BALTIMORE — A gunman fired indiscriminately into a crowd that had gathered for Sunday afternoon cookouts along a west Baltimore street, killing a man and wounding seven other people, authorities and reports said.
Police Commissioner Michael Harrison said the gunfire erupted after 5 p.m. on a block in the city’s western district of brick row homes.
Harrison said a man approached a crowd on foot and began firing in what he called “a very tragic, very cowardly shooting.”
Speaking at the scene afterward, Harrison said the shooting appeared “extremely targeted,” but he didn’t provide a possible motive.
The shooting comes roughly six weeks after Harrison’s swearing-in last month as Baltimore police commissioner, when he promised to make the city safer and lead the department through sweeping reforms required by a federal consent decree.
It’s a daunting task in one of the country’s poorest major cities where there were more than 300 homicides in each of the past two years. Harrison is the city’s 14th police leader since the mid-1990s.
The commissioner said there were two cookouts taking place on opposite sides of the street Sunday, and that shell casings were found in two different locations, indicating that there may have been a second gunman, or someone firing back at the first shooter, who fled on foot. It was unclear whether the cookouts were related, Harrison said.
One man who was shot collapsed behind a Baptist church nearby and was pronounced dead at the scene. Harrison said initially that six others had been wounded and were taken to hospitals, but he didn’t release their names or their conditions.

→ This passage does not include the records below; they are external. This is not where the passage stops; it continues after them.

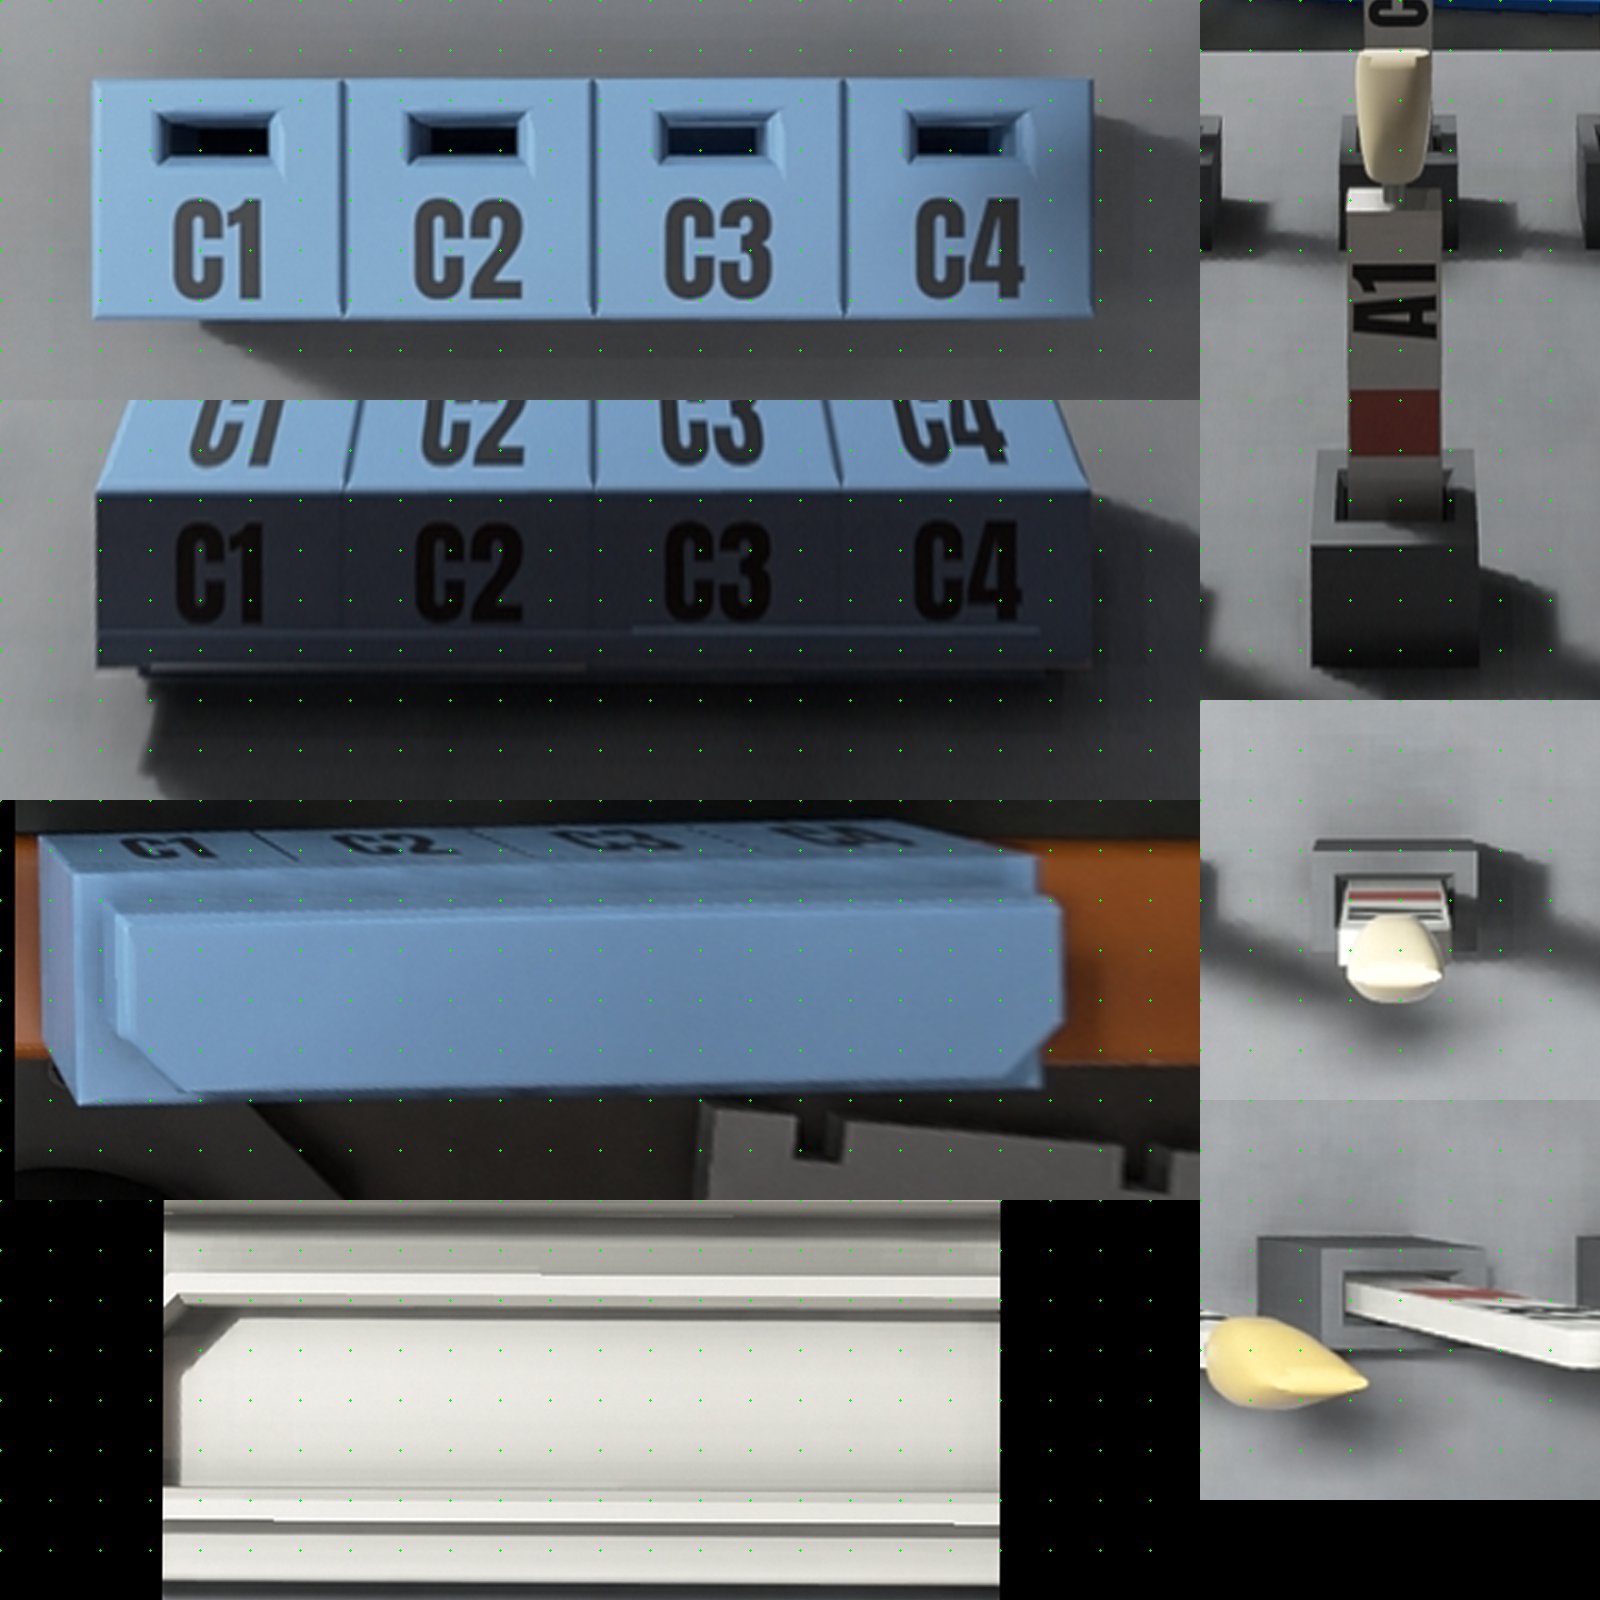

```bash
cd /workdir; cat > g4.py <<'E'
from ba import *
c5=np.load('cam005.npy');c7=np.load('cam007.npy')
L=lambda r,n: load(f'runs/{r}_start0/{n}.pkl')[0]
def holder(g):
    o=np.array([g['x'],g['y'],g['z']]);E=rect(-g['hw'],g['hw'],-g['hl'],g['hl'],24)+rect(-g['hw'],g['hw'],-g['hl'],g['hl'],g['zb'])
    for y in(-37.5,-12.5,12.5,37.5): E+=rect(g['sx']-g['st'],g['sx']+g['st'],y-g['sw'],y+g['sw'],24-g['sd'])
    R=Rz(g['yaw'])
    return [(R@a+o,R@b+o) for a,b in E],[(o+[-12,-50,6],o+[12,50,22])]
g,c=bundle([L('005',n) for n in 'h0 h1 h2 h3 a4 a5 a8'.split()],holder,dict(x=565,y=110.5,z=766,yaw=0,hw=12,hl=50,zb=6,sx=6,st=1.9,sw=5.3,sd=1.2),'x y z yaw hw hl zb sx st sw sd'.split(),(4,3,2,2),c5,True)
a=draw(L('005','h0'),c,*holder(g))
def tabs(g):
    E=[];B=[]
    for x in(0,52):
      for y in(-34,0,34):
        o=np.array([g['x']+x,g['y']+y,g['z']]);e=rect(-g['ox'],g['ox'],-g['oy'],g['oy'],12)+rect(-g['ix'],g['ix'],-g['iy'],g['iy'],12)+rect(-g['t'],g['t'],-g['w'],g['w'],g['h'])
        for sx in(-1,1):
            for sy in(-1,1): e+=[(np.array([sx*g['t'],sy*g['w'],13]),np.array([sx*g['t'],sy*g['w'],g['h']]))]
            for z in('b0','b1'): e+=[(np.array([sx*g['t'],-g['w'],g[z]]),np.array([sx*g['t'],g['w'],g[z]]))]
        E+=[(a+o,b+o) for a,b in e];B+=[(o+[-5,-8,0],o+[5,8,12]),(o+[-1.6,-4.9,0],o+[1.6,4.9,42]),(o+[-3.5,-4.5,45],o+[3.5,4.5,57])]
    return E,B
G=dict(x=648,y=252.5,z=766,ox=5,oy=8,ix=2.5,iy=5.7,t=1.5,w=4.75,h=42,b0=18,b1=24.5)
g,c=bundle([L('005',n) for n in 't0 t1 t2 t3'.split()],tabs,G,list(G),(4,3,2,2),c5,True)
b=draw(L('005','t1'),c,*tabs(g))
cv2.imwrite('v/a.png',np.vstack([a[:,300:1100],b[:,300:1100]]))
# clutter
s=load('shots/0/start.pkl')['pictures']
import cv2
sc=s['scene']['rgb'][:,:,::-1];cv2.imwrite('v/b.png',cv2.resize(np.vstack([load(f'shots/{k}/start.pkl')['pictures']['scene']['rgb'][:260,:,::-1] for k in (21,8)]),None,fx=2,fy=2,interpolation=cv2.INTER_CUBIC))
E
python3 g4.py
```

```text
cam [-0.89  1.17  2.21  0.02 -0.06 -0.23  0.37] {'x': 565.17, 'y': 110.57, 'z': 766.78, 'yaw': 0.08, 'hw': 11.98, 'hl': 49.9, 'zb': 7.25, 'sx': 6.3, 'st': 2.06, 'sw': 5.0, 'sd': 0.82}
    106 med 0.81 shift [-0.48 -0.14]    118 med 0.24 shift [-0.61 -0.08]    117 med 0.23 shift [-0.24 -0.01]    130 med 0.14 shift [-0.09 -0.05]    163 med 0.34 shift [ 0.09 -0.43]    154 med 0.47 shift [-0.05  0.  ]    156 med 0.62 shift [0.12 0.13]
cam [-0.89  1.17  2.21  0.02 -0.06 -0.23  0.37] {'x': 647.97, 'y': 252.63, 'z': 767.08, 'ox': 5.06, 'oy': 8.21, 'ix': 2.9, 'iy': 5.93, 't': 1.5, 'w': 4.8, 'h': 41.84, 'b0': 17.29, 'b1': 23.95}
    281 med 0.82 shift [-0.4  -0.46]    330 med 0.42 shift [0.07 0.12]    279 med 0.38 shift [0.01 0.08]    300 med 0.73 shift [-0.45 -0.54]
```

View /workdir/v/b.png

A police statement later said a man was killed, but didn’t give his age. It said five of the survivors were men ranging in ages from 27 to 58, as well as a 30-year-old woman.

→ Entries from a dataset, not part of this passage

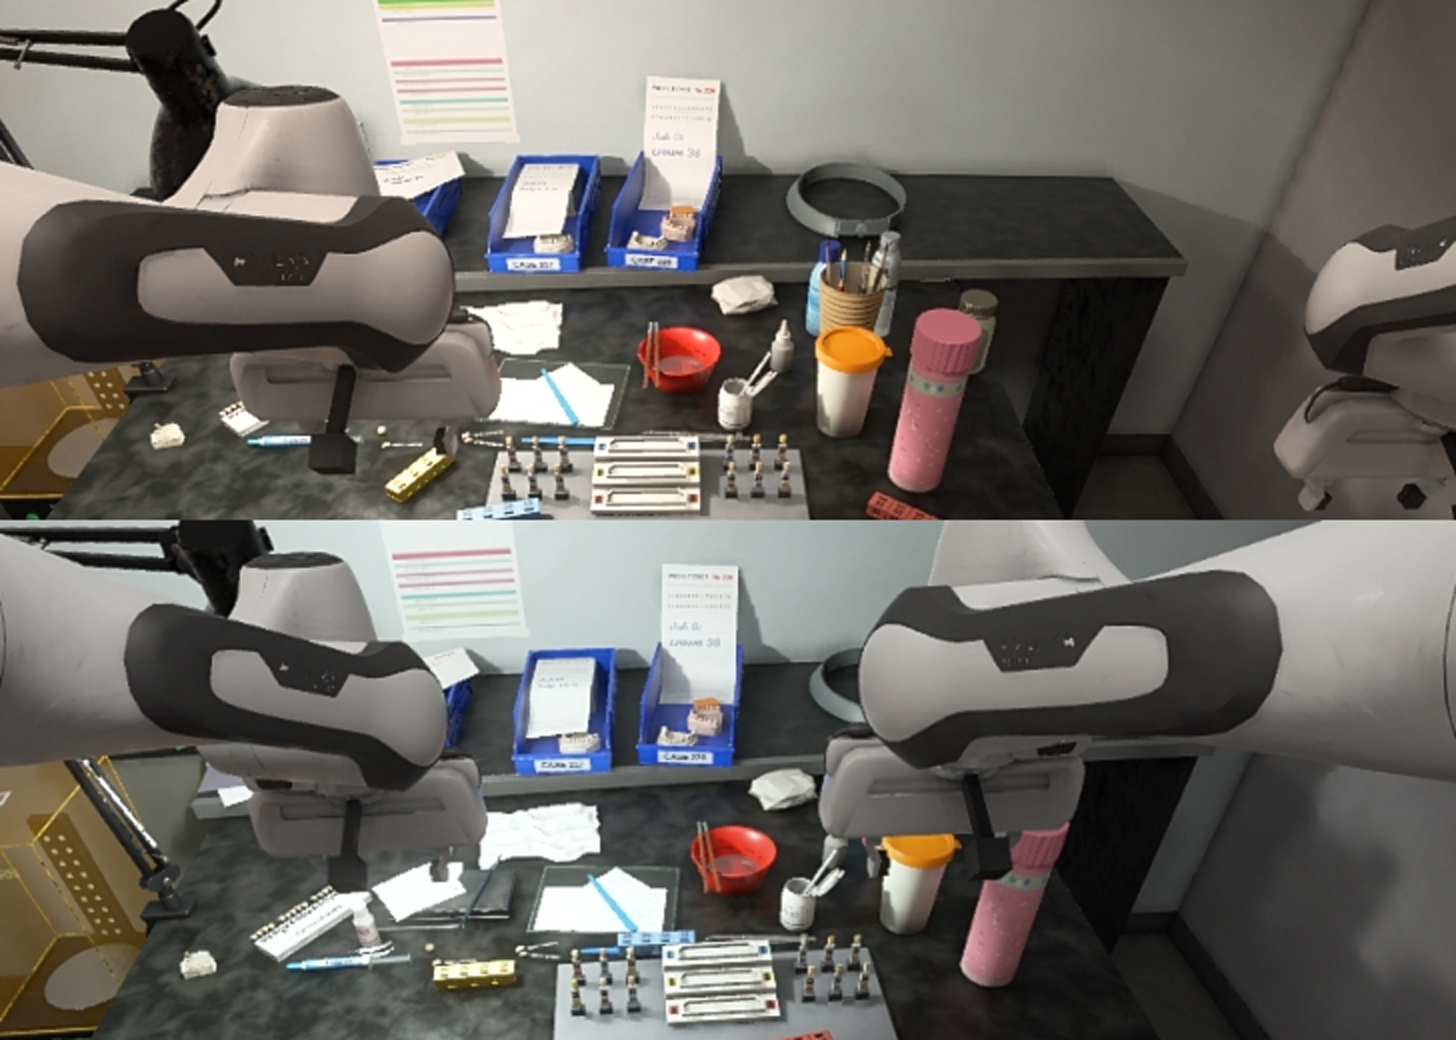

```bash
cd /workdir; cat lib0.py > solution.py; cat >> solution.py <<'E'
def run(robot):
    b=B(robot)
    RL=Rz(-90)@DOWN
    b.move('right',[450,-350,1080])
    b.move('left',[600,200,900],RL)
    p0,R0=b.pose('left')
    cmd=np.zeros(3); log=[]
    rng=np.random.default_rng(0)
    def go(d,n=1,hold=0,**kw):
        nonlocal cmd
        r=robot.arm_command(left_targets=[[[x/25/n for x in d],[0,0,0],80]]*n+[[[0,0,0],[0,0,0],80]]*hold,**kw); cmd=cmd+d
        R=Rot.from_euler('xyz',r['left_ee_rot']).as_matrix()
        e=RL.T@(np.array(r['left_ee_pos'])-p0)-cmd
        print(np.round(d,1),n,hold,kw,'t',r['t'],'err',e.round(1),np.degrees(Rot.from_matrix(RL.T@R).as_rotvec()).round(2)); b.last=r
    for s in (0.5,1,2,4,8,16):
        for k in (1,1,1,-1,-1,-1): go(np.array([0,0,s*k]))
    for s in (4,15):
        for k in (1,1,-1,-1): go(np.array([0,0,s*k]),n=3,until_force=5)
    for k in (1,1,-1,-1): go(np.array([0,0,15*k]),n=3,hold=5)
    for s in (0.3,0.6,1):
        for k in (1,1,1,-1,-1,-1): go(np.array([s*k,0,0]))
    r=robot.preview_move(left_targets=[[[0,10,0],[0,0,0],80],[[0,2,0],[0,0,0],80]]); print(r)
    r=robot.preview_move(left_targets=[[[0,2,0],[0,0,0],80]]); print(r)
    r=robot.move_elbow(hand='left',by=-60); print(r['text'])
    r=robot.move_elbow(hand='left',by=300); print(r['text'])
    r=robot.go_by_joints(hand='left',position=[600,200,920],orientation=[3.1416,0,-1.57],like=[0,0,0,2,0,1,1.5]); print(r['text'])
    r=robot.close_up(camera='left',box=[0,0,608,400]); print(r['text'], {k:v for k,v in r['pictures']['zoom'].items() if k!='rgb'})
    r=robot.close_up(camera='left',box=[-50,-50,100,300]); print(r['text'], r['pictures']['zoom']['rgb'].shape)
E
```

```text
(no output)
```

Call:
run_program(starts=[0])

A police spokeswoman later Sunday evening was cited by The Baltimore Sun as saying an eighth victim, a man with a gunshot wound to the leg, went to a hospital. The report did not elaborate.
“It wasn’t anything dealing with the church. I want to make that very clear,” acting mayor Jack Young said.
Harrison and Young, in appearance with reporters, urged members of the public to help investigators with any information as to who took part or a motive.
“Someone knows something,” Young said. “These things … they don’t happen by happenstance. People know who’s doing these shootings.”
The Baltimore Sun reported that bullet casings were found scattered on the ground near grills, and a table still had items on it that appeared to be left from a cookout. Police officers could be seen after the shooting placing small orange evidence markers on the ground, just feet from a barber shop.
Meanwhile, Harrison said authorities were seeking witnesses among the many present Sunday as they begin to try to piece together details of what happened.
Baltimore has been plagued by drug-fueled violence for decades and it has long been considered one of the nation’s most violent big cities.
The corrosive impact of the drug trade and a sea of illegal guns continue to spawn a depressing recurrence of tit-for-tat turf wars and retaliatory attacks in swaths of the city, particularly in the deeply disenfranchised areas of West Baltimore.
While city leaders continue a perennial quest to remake the city in the eyes of potential investors and visitors, Baltimore has been in the throes of a worrying increase of violent crime since 2015, when the homicide rate spiked after the city’s worst rioting in decades following the death of young black man in police custody.